Rebecca Fondell
About Rebecca Fondell
Rebecca Fondell is Senior Vice President and Chief Accounting Officer (CAO) at Driven Brands (DRVN), appointed effective May 9, 2025; she is 41, a licensed CPA, with a B.S. in Accountancy (LaGrange College) and Master of Accountancy (Auburn University) . Company performance metrics that underpin executive pay include Adjusted EBITDA, relative TSR, Revenue, and Same-Store Sales; in FY2024 Driven Brands reported Adjusted EBITDA of $552.7m (vs. $516.9m in FY2023) and a cumulative TSR value-of-$100 of $61 since the IPO reference date, illustrating mixed shareholder value trends that drive incentive outcomes . Her appointment is reflected in the company’s Q3 2025 10-Q signatory page as Senior Vice President, Chief Accounting Officer .
Past Roles
| Organization | Role | Years | Strategic Impact |
|---|---|---|---|
| Papa John’s International, Inc. | Global Corporate Controller | May 2022 – Apr 2025 | Led global accounting, public company close and controls, supporting operational turnaround/investments |
| Reliance Worldwide Corporation | VP of Accounting, Controller | Oct 2019 – May 2022 | Scaled controllership for plumbing products manufacturer through growth and systems change |
| Ernst & Young; Georgia-Pacific LLC; Coca-Cola Enterprises; Coca-Cola European Partners | Various accounting/finance roles | Early career – 2019 | Progressively senior accounting and corporate finance responsibilities across consumer/industrial platforms |
Fixed Compensation
| Component | Terms |
|---|---|
| Base Salary | $400,000 per annum (effective Apr 21, 2025) |
| Target Annual Bonus | 50% of base salary (CAO KPIs) |
| 2025 Bonus Guarantee | For FY2025, bonus equals at least 100% of target (pro‑rated for months worked; payable only if employed on payment date) |
| Sign‑on Cash Bonus | $150,000; repayable if she resigns or gives notice within 12 months of payment |
| Annual LTI Target | RSUs and PSUs under 2021 Omnibus Plan with target value equal to 75% of base salary (subject to Committee approval) |
| Sign‑on Equity | One‑time RSU grant with target value of $400,000, vesting over three years |
Performance Compensation
Annual Bonus Plan (Company design and 2024 metrics)

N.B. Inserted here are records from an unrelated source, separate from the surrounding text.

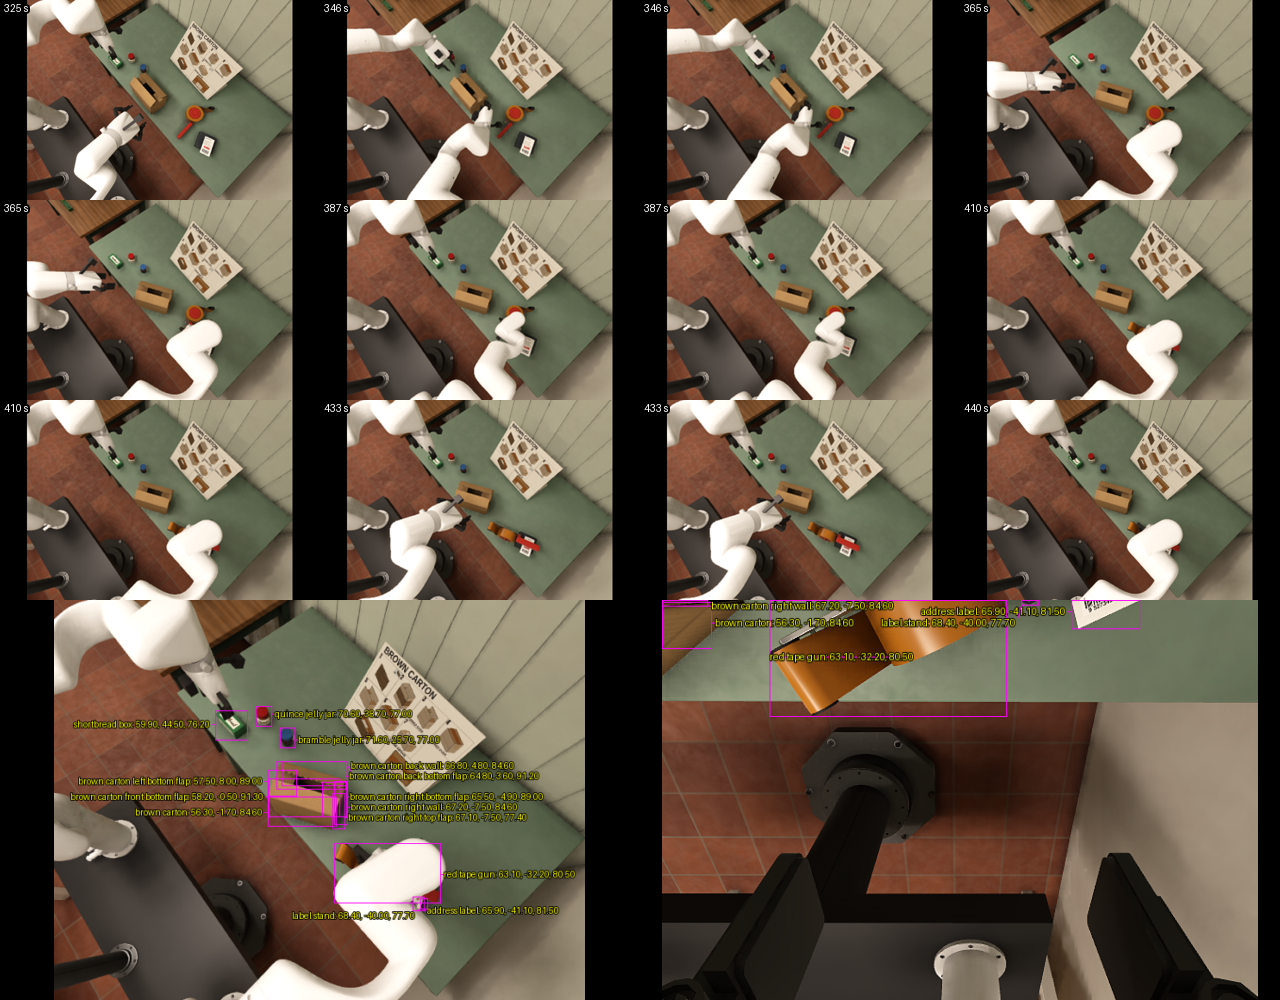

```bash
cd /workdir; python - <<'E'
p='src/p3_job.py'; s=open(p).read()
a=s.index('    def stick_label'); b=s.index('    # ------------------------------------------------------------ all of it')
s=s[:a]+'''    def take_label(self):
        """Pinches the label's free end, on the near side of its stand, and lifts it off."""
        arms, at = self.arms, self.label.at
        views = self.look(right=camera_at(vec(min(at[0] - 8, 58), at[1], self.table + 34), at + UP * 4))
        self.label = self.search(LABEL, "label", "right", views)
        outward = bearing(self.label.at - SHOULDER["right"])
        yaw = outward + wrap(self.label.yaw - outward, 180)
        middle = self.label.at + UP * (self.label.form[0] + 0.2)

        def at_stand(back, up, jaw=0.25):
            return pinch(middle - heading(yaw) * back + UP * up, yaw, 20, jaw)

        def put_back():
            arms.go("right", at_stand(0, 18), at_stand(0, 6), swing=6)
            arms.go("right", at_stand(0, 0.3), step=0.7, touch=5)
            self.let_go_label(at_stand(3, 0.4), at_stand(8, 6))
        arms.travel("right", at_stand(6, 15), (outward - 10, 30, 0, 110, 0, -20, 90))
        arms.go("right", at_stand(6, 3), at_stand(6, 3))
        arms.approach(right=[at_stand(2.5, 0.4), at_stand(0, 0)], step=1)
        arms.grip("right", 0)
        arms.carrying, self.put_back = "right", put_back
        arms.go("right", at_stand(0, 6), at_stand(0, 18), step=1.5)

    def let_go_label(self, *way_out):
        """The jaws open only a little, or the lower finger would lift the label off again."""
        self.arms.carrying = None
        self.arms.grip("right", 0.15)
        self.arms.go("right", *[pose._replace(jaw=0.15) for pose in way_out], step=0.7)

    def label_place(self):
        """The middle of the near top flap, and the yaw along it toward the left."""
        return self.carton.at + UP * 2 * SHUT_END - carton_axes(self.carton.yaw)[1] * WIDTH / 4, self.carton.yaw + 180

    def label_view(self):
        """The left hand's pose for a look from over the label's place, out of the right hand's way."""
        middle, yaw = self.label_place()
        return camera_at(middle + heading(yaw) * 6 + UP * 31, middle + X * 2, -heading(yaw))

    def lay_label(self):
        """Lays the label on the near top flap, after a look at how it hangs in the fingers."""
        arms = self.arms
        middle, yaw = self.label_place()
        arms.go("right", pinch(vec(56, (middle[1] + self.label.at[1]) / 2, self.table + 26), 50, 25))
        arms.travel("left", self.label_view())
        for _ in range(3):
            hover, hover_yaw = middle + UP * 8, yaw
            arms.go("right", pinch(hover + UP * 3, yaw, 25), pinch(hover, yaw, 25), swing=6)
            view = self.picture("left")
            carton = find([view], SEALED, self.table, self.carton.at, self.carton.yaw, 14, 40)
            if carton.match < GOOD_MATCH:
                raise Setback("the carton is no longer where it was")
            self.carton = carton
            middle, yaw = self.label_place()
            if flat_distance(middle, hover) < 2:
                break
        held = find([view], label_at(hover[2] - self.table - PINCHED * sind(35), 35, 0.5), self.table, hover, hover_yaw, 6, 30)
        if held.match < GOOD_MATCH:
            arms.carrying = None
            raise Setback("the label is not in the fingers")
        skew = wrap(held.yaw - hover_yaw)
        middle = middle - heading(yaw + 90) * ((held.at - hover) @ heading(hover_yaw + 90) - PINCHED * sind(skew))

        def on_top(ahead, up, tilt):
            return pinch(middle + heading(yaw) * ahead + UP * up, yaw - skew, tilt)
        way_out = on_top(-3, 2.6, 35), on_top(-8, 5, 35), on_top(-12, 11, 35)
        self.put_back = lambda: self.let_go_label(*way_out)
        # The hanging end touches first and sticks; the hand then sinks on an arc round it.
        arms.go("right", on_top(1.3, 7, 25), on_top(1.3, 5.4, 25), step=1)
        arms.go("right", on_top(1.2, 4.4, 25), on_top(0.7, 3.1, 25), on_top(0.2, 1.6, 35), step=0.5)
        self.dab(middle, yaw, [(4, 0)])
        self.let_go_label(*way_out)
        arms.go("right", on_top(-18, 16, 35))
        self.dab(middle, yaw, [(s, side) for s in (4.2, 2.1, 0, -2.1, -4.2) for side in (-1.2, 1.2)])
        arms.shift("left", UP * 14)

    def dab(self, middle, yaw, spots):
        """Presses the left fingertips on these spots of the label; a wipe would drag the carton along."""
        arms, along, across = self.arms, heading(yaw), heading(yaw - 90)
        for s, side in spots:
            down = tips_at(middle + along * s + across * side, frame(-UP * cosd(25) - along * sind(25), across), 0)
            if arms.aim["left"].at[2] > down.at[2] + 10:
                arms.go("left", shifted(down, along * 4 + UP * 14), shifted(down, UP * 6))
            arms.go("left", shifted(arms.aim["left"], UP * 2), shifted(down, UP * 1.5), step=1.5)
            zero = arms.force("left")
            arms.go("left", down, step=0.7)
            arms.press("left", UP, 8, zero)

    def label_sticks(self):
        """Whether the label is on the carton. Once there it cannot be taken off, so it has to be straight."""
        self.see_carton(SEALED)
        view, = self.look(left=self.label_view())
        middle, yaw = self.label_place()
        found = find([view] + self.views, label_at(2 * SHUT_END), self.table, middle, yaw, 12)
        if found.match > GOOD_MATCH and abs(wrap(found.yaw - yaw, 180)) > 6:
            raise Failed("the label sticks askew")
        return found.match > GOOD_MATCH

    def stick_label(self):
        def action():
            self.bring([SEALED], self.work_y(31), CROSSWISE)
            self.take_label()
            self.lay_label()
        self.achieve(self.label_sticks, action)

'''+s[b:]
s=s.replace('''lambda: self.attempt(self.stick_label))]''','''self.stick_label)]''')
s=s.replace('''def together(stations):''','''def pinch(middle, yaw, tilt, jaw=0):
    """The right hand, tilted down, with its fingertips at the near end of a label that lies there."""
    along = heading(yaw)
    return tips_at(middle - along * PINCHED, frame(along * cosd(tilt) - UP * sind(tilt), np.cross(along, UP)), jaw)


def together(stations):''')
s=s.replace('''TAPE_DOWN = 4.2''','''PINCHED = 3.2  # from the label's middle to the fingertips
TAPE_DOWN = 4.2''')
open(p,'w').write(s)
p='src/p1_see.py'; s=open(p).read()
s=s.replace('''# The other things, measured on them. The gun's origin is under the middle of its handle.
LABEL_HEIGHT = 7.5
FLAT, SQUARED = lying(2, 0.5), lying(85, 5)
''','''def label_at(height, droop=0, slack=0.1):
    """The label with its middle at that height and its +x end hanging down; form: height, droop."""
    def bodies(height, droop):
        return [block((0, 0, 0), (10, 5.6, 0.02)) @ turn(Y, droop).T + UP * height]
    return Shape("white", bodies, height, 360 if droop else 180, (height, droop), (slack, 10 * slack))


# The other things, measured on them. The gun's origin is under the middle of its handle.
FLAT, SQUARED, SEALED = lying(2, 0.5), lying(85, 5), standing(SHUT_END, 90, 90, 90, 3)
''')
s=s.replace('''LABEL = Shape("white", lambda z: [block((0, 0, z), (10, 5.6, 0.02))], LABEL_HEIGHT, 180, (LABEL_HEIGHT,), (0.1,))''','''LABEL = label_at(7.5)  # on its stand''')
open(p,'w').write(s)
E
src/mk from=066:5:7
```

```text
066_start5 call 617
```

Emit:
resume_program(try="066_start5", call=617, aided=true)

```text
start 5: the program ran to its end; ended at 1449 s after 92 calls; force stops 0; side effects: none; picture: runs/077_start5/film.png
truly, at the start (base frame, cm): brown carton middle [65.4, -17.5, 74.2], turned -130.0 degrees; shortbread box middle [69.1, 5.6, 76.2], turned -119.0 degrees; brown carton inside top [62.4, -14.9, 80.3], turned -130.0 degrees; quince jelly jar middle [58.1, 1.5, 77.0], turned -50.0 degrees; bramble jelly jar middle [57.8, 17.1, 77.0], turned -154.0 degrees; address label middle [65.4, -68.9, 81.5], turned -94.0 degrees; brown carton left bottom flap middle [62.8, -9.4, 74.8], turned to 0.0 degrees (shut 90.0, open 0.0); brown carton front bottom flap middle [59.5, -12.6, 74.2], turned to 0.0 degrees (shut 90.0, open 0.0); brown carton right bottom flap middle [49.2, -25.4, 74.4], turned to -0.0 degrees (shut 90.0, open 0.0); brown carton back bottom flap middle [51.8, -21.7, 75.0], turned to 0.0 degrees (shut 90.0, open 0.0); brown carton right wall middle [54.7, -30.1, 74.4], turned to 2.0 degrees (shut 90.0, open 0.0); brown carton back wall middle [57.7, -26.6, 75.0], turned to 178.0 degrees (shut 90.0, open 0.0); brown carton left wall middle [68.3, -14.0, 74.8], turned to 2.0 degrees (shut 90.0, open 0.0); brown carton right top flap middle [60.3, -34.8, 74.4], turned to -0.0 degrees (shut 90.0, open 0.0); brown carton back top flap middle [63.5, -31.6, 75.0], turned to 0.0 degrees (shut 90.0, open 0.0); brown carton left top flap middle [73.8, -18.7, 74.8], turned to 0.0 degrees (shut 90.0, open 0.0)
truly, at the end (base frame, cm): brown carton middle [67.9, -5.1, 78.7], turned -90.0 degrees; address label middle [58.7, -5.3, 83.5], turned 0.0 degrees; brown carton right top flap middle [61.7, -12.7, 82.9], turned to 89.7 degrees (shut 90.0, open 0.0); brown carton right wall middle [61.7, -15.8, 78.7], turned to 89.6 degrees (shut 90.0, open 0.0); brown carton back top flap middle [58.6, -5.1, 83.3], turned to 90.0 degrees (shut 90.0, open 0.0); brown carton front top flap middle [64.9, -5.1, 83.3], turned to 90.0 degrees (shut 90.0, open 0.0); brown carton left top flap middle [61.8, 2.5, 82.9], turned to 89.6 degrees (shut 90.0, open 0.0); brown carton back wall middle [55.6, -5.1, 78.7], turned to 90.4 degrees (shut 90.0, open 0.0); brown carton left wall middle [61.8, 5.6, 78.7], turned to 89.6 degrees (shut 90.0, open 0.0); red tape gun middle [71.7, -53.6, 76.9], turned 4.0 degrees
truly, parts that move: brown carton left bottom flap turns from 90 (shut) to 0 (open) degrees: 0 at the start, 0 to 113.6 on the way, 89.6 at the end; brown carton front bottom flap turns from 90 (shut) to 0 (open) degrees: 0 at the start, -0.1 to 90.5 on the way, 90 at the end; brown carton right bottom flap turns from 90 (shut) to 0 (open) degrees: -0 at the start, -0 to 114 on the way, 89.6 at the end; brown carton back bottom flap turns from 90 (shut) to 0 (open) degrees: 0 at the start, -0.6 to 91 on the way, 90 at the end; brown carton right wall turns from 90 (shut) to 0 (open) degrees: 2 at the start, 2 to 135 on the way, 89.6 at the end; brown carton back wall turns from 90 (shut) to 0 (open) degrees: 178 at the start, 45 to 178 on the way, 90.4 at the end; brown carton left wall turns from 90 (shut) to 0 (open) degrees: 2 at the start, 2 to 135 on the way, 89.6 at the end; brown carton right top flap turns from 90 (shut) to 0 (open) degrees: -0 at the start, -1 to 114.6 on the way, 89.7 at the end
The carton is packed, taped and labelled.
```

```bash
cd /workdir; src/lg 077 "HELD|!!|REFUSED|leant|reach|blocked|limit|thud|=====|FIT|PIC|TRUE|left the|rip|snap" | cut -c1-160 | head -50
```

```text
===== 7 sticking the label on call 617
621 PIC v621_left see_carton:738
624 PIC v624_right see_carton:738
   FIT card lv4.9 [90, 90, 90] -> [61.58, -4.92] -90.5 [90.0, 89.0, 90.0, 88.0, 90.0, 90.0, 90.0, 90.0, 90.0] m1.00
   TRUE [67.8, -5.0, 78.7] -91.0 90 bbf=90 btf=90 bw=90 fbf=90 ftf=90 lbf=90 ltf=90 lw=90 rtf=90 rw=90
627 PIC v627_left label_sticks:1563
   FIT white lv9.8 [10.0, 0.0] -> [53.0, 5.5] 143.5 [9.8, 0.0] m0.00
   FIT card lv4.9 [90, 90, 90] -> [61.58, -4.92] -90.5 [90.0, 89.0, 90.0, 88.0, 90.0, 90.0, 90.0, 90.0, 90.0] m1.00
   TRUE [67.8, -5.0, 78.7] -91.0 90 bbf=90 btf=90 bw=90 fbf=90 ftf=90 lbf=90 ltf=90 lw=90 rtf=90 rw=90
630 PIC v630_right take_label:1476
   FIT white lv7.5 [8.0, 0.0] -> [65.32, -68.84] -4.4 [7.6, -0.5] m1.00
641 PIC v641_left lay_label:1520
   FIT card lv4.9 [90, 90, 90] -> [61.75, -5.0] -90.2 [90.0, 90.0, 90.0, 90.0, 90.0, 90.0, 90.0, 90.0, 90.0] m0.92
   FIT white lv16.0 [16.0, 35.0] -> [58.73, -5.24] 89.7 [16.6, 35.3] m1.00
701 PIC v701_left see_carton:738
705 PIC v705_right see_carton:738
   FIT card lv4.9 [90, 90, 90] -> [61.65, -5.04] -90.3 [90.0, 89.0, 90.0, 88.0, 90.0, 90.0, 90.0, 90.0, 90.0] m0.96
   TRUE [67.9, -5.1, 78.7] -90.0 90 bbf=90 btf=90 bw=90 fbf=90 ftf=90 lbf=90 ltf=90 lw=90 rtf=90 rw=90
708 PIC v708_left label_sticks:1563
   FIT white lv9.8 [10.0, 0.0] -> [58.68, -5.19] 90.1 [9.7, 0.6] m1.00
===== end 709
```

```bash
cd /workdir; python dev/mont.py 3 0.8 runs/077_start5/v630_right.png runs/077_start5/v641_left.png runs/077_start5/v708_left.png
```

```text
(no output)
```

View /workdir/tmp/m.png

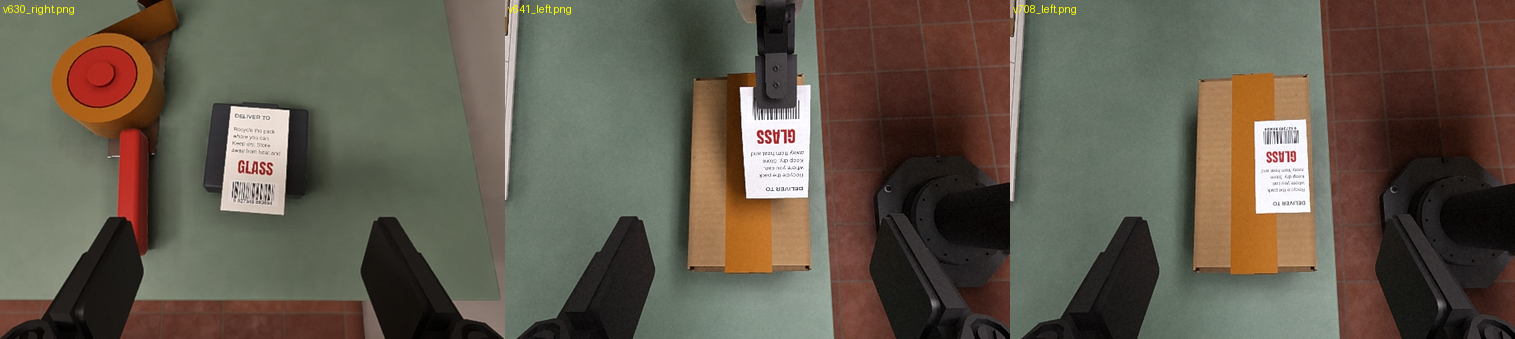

| Metric | Weight | Threshold | Target | Max | Notes |
|---|---|---|---|---|---|
| Adjusted EBITDA | 75% | 97% of target | 100% of target | N/A | Board capped 2024 payouts at target; internal control weakness modifier −20% if applicable |
| Revenue | 10% | 95% of target | 100% of target | N/A | 2024 revenue exceeded target but capped at target payout |
| Same‑Store Sales | 15% | 50% | — | — | 2024 performance between threshold and target |
• The company identifies Adjusted EBITDA, Relative TSR, Revenue, and Same‑Store Sales as key pay-performance measures for NEOs; Fondell’s CAO KPIs are set by the Compensation Committee (not disclosed), with a guaranteed FY2025 payout at 100% of target as per her offer letter .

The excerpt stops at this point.